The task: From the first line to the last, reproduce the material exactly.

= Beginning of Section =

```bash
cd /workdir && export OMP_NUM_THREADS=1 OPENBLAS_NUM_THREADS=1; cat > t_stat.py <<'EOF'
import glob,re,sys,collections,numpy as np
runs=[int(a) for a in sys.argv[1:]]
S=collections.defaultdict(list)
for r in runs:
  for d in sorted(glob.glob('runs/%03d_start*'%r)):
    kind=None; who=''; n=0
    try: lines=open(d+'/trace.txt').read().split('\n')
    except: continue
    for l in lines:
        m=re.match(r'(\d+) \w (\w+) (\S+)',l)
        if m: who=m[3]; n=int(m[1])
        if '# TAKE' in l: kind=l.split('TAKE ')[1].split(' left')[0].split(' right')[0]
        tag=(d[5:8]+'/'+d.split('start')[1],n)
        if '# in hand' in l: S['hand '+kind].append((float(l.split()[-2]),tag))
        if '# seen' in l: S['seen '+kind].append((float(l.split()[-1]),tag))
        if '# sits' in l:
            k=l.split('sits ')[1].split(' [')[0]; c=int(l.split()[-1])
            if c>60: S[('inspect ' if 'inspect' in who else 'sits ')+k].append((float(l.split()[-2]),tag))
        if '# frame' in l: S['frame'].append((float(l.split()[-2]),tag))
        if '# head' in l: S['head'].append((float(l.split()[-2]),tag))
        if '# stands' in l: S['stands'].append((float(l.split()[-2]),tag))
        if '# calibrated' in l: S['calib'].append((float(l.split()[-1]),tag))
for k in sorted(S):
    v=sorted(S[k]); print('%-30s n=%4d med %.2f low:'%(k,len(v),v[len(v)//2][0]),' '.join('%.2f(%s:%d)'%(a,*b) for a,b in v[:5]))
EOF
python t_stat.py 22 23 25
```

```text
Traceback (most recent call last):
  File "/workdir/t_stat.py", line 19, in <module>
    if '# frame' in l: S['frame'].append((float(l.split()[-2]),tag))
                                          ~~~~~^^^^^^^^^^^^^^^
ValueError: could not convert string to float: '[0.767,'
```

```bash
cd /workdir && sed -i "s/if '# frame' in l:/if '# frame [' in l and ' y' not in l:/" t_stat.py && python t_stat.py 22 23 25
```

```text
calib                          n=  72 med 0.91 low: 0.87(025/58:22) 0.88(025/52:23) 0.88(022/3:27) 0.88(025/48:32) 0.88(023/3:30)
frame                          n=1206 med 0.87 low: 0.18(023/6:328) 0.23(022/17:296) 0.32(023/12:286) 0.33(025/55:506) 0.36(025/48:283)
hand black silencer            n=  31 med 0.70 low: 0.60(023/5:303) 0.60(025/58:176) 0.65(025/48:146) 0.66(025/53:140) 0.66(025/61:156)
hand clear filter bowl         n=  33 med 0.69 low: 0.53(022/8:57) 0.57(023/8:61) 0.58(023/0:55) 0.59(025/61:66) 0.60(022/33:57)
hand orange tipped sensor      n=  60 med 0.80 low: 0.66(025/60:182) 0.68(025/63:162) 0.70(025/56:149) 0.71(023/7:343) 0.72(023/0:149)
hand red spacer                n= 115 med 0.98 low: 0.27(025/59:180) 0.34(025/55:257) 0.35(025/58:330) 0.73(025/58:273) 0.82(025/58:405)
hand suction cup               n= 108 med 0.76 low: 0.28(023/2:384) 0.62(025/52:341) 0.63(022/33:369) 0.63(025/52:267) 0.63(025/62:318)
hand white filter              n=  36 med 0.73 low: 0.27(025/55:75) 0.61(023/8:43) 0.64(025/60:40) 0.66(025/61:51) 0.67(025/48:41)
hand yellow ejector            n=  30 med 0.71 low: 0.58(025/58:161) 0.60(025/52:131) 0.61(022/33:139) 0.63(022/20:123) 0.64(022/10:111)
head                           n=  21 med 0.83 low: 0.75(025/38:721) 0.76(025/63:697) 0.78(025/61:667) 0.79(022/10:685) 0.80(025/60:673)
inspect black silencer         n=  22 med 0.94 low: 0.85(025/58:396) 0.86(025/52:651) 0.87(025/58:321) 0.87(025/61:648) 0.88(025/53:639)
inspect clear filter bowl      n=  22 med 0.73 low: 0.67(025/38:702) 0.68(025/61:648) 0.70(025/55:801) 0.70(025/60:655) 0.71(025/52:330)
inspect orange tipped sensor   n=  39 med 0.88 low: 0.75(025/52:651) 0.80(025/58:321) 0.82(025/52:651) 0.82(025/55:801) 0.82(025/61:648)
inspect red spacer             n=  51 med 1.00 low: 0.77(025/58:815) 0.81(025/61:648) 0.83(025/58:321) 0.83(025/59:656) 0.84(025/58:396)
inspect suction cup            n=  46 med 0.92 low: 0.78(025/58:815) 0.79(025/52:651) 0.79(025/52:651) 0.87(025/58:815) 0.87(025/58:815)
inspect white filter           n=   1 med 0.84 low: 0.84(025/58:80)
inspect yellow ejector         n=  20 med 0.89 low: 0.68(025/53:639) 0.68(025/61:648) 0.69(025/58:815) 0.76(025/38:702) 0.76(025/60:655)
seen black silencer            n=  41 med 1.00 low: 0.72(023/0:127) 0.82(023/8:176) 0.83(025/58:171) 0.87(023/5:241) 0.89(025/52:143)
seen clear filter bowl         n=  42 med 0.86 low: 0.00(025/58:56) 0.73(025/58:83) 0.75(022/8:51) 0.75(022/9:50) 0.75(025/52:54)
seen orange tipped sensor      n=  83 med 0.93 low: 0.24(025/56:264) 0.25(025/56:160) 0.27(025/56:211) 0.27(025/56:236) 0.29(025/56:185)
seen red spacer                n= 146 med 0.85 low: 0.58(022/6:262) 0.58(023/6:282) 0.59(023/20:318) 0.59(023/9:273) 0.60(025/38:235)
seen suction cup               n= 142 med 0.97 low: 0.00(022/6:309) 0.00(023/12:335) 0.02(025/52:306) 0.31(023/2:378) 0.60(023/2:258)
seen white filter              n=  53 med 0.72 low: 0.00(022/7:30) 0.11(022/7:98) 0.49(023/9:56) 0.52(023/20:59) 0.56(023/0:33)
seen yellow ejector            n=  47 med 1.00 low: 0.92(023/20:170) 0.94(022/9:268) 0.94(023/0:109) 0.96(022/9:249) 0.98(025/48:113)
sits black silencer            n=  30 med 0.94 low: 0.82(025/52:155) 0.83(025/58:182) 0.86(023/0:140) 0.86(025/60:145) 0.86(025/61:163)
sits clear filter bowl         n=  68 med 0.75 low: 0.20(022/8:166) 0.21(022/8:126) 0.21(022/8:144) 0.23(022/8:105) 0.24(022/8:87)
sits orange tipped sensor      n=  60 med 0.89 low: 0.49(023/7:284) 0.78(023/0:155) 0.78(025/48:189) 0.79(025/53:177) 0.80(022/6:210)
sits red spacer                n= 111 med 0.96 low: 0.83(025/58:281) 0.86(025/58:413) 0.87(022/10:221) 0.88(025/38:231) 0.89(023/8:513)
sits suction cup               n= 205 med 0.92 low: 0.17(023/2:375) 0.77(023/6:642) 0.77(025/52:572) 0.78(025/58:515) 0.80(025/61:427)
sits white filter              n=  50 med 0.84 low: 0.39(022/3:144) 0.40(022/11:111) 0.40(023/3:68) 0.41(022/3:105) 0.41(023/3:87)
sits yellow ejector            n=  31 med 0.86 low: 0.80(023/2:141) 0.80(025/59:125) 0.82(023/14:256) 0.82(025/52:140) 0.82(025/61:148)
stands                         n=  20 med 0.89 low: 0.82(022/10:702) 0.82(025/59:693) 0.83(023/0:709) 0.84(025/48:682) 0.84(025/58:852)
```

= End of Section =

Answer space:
```bash
cd /workdir && export OMP_NUM_THREADS=1 OPENBLAS_NUM_THREADS=1; cat > t_stat.py <<'EOF'
import glob,re,sys,collections,numpy as np
runs=[int(a) for a in sys.argv[1:]]
S=collections.defaultdict(list)
for r in runs:
  for d in sorted(glob.glob('runs/%03d_start*'%r)):
    kind=None; who=''; n=0
    try: lines=open(d+'/trace.txt').read().split('\n')
    except: continue
    for l in lines:
        m=re.match(r'(\d+) \w (\w+) (\S+)',l)
        if m: who=m[3]; n=int(m[1])
        if '# TAKE' in l: kind=l.split('TAKE ')[1].split(' left')[0].split(' right')[0]
        tag=(d[5:8]+'/'+d.split('start')[1],n)
        if '# in hand' in l: S['hand '+kind].append((float(l.split()[-2]),tag))
        if '# seen' in l: S['seen '+kind].append((float(l.split()[-1]),tag))
        if '# sits' in l:
            k=l.split('sits ')[1].split(' [')[0]; c=int(l.split()[-1])
            if c>60: S[('inspect ' if 'inspect' in who else 'sits ')+k].append((float(l.split()[-2]),tag))
        if '# frame' in l: S['frame'].append((float(l.split()[-2]),tag))
        if '# head' in l: S['head'].append((float(l.split()[-2]),tag))
        if '# stands' in l: S['stands'].append((float(l.split()[-2]),tag))
        if '# calibrated' in l: S['calib'].append((float(l.split()[-1]),tag))
for k in sorted(S):
    v=sorted(S[k]); print('%-30s n=%4d med %.2f low:'%(k,len(v),v[len(v)//2][0]),' '.join('%.2f(%s:%d)'%(a,*b) for a,b in v[:5]))
EOF
python t_stat.py 22 23 25
```

```text
Traceback (most recent call last):
  File "/workdir/t_stat.py", line 19, in <module>
    if '# frame' in l: S['frame'].append((float(l.split()[-2]),tag))
                                          ~~~~~^^^^^^^^^^^^^^^
ValueError: could not convert string to float: '[0.767,'
```

```bash
cd /workdir && sed -i "s/if '# frame' in l:/if '# frame [' in l and ' y' not in l:/" t_stat.py && python t_stat.py 22 23 25
```

```text
calib                          n=  72 med 0.91 low: 0.87(025/58:22) 0.88(025/52:23) 0.88(022/3:27) 0.88(025/48:32) 0.88(023/3:30)
frame                          n=1206 med 0.87 low: 0.18(023/6:328) 0.23(022/17:296) 0.32(023/12:286) 0.33(025/55:506) 0.36(025/48:283)
hand black silencer            n=  31 med 0.70 low: 0.60(023/5:303) 0.60(025/58:176) 0.65(025/48:146) 0.66(025/53:140) 0.66(025/61:156)
hand clear filter bowl         n=  33 med 0.69 low: 0.53(022/8:57) 0.57(023/8:61) 0.58(023/0:55) 0.59(025/61:66) 0.60(022/33:57)
hand orange tipped sensor      n=  60 med 0.80 low: 0.66(025/60:182) 0.68(025/63:162) 0.70(025/56:149) 0.71(023/7:343) 0.72(023/0:149)
hand red spacer                n= 115 med 0.98 low: 0.27(025/59:180) 0.34(025/55:257) 0.35(025/58:330) 0.73(025/58:273) 0.82(025/58:405)
hand suction cup               n= 108 med 0.76 low: 0.28(023/2:384) 0.62(025/52:341) 0.63(022/33:369) 0.63(025/52:267) 0.63(025/62:318)
hand white filter              n=  36 med 0.73 low: 0.27(025/55:75) 0.61(023/8:43) 0.64(025/60:40) 0.66(025/61:51) 0.67(025/48:41)
hand yellow ejector            n=  30 med 0.71 low: 0.58(025/58:161) 0.60(025/52:131) 0.61(022/33:139) 0.63(022/20:123) 0.64(022/10:111)
head                           n=  21 med 0.83 low: 0.75(025/38:721) 0.76(025/63:697) 0.78(025/61:667) 0.79(022/10:685) 0.80(025/60:673)
inspect black silencer         n=  22 med 0.94 low: 0.85(025/58:396) 0.86(025/52:651) 0.87(025/58:321) 0.87(025/61:648) 0.88(025/53:639)
inspect clear filter bowl      n=  22 med 0.73 low: 0.67(025/38:702) 0.68(025/61:648) 0.70(025/55:801) 0.70(025/60:655) 0.71(025/52:330)
inspect orange tipped sensor   n=  39 med 0.88 low: 0.75(025/52:651) 0.80(025/58:321) 0.82(025/52:651) 0.82(025/55:801) 0.82(025/61:648)
inspect red spacer             n=  51 med 1.00 low: 0.77(025/58:815) 0.81(025/61:648) 0.83(025/58:321) 0.83(025/59:656) 0.84(025/58:396)
inspect suction cup            n=  46 med 0.92 low: 0.78(025/58:815) 0.79(025/52:651) 0.79(025/52:651) 0.87(025/58:815) 0.87(025/58:815)
inspect white filter           n=   1 med 0.84 low: 0.84(025/58:80)
inspect yellow ejector         n=  20 med 0.89 low: 0.68(025/53:639) 0.68(025/61:648) 0.69(025/58:815) 0.76(025/38:702) 0.76(025/60:655)
seen black silencer            n=  41 med 1.00 low: 0.72(023/0:127) 0.82(023/8:176) 0.83(025/58:171) 0.87(023/5:241) 0.89(025/52:143)
seen clear filter bowl         n=  42 med 0.86 low: 0.00(025/58:56) 0.73(025/58:83) 0.75(022/8:51) 0.75(022/9:50) 0.75(025/52:54)
seen orange tipped sensor      n=  83 med 0.93 low: 0.24(025/56:264) 0.25(025/56:160) 0.27(025/56:211) 0.27(025/56:236) 0.29(025/56:185)
seen red spacer                n= 146 med 0.85 low: 0.58(022/6:262) 0.58(023/6:282) 0.59(023/20:318) 0.59(023/9:273) 0.60(025/38:235)
seen suction cup               n= 142 med 0.97 low: 0.00(022/6:309) 0.00(023/12:335) 0.02(025/52:306) 0.31(023/2:378) 0.60(023/2:258)
seen white filter              n=  53 med 0.72 low: 0.00(022/7:30) 0.11(022/7:98) 0.49(023/9:56) 0.52(023/20:59) 0.56(023/0:33)
seen yellow ejector            n=  47 med 1.00 low: 0.92(023/20:170) 0.94(022/9:268) 0.94(023/0:109) 0.96(022/9:249) 0.98(025/48:113)
sits black silencer            n=  30 med 0.94 low: 0.82(025/52:155) 0.83(025/58:182) 0.86(023/0:140) 0.86(025/60:145) 0.86(025/61:163)
sits clear filter bowl         n=  68 med 0.75 low: 0.20(022/8:166) 0.21(022/8:126) 0.21(022/8:144) 0.23(022/8:105) 0.24(022/8:87)
sits orange tipped sensor      n=  60 med 0.89 low: 0.49(023/7:284) 0.78(023/0:155) 0.78(025/48:189) 0.79(025/53:177) 0.80(022/6:210)
sits red spacer                n= 111 med 0.96 low: 0.83(025/58:281) 0.86(025/58:413) 0.87(022/10:221) 0.88(025/38:231) 0.89(023/8:513)
sits suction cup               n= 205 med 0.92 low: 0.17(023/2:375) 0.77(023/6:642) 0.77(025/52:572) 0.78(025/58:515) 0.80(025/61:427)
sits white filter              n=  50 med 0.84 low: 0.39(022/3:144) 0.40(022/11:111) 0.40(023/3:68) 0.41(022/3:105) 0.41(023/3:87)
sits yellow ejector            n=  31 med 0.86 low: 0.80(023/2:141) 0.80(025/59:125) 0.82(023/14:256) 0.82(025/52:140) 0.82(025/61:148)
stands                         n=  20 med 0.89 low: 0.82(022/10:702) 0.82(025/59:693) 0.83(023/0:709) 0.84(025/48:682) 0.84(025/58:852)
```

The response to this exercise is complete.